A number of filings for new products hit the wire in September, many of which could begin trading at some point in the fourth quarter:
- QuantShares and LocalShares jumped onto the scene early in October, with QuantShares filing for six new funds focused on ‘smart betas’, and LocalShares turning its attention to a Nashville only ETF
- ETC and Van Eck both filed with the SEC for new funds, ETC focusing on forensic accounting in its new fund while Van Eck works on non-agency mortgage backed securities.
- iShares and WisdomTree are both looking to introduce new corporate bond funds, with iShares using its existing bond fund, LQD, as a template, while WidomTree will look outside of the U.S. for current income.
- AdvisorShares was the last to file in October, with an intriguing international bear ETF focused on capital appreciation through short sales of securities.
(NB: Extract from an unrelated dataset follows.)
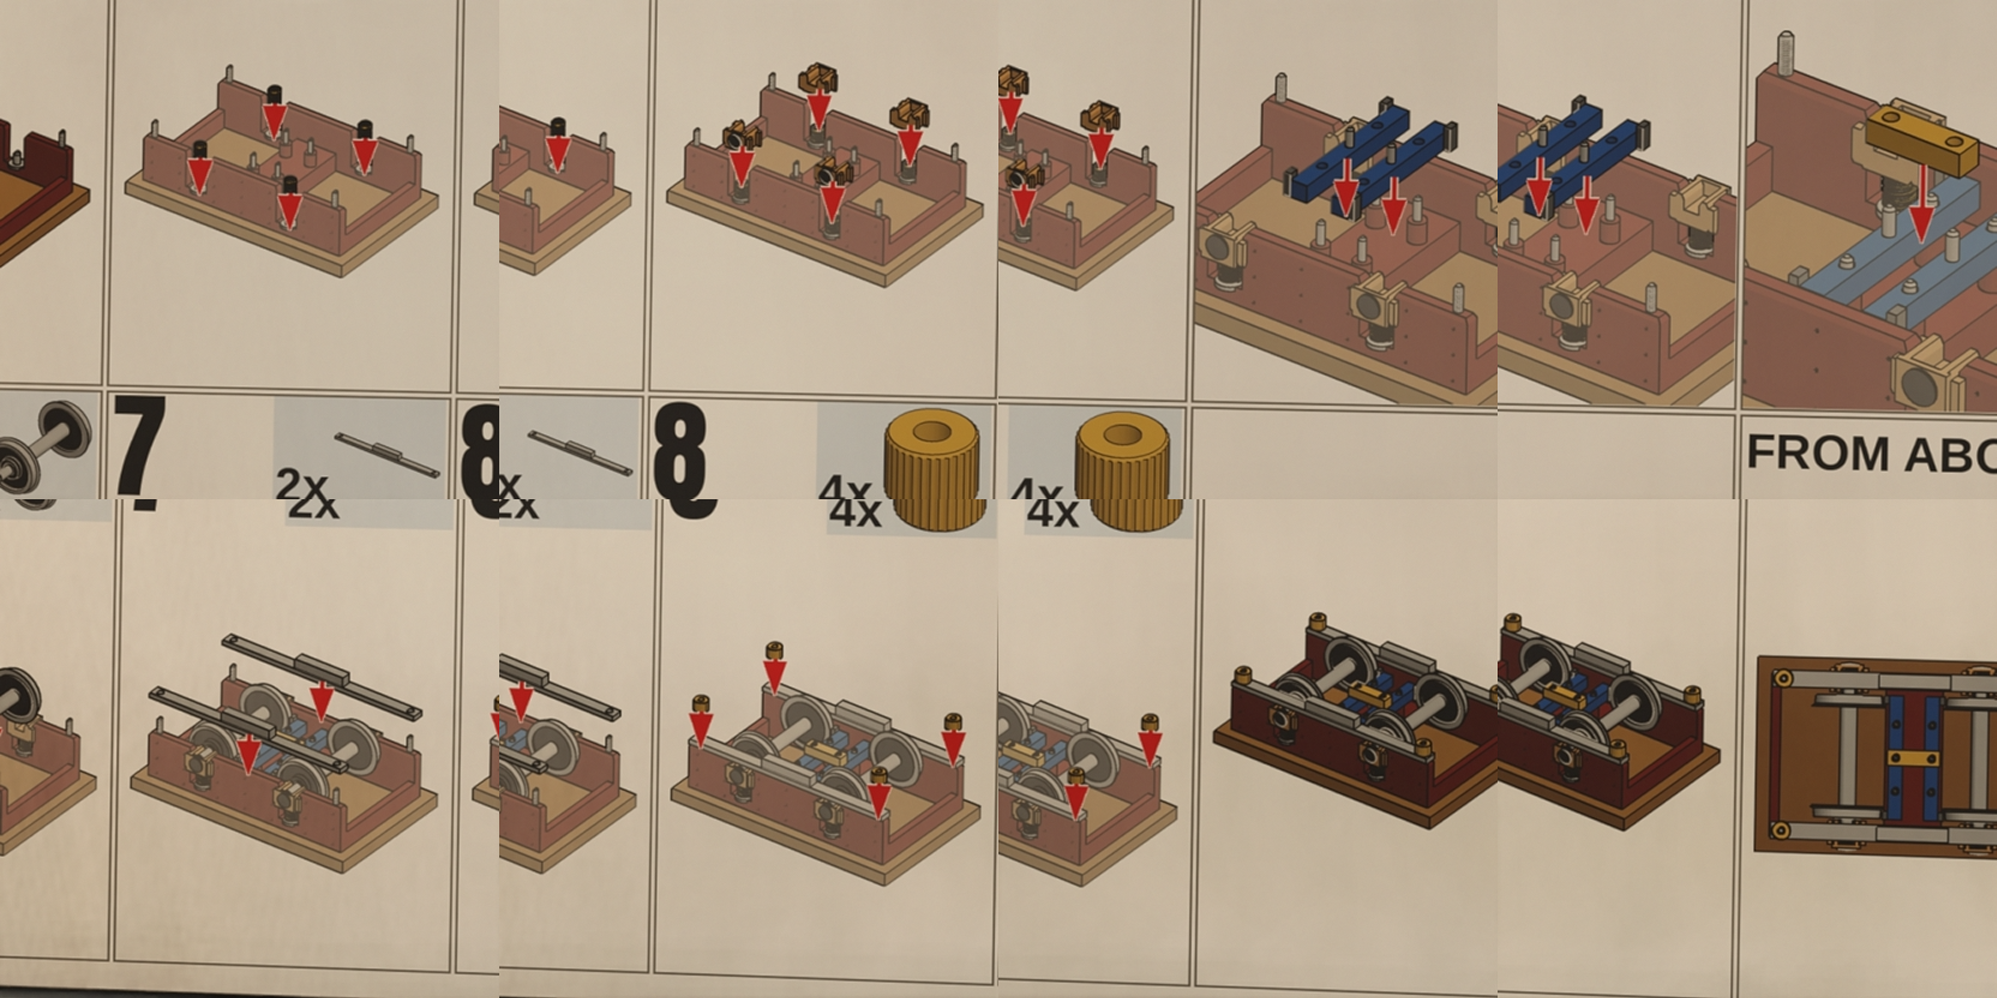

Though there was tons of activity in the way of ETF creation, one company decided to close the doors on almost all of its ETFs while another cut some dead weight from its portfolio:
- Russell closed all but one of its 26 ETFs on October 24th: 1000 High Beta (HBTA), 1000 Low Beta (LBTA), 1000 High Volatility (HVOL), 1000 Low Volatility (LVOL), 1000 High Momentum (HMTM), 2000 High Beta (SHBT), 2000 Low Beta (SLBT), 2000 High Volatility (SHVY), 2000 Low Volatility (SLVY), 2000 High Momentum (SHMO), Developed ex-US Low Beta (XLBT), Developed ex-US Low Volatility (XLVO), Developed ex-US High Momentum (XHMO), Aggressive Growth (AGRG), Consistent Growth (CONG), Contrarian (CNTR), Equity Income (EQIN), Growth at a Reasonable Price (GRPC), Low P/E (LWPE), Small Cap Aggressive Growth (SGGG), Small Cap Consistent Growth (SCOG), Small Cap Contrarian (SCLP), High Dividend Yield (HDIV), and Small Cap High Dividend Yield (DIVS)
- Global X liquidated four of its most unhealthy ETFs on October 26th: Aluminum (ALUM), Auto (VROM), NASDAQ 400 Mid Cap (QQQM), and NASDAQ 500 (QQQV).
Disclosure: No positions at time of writing.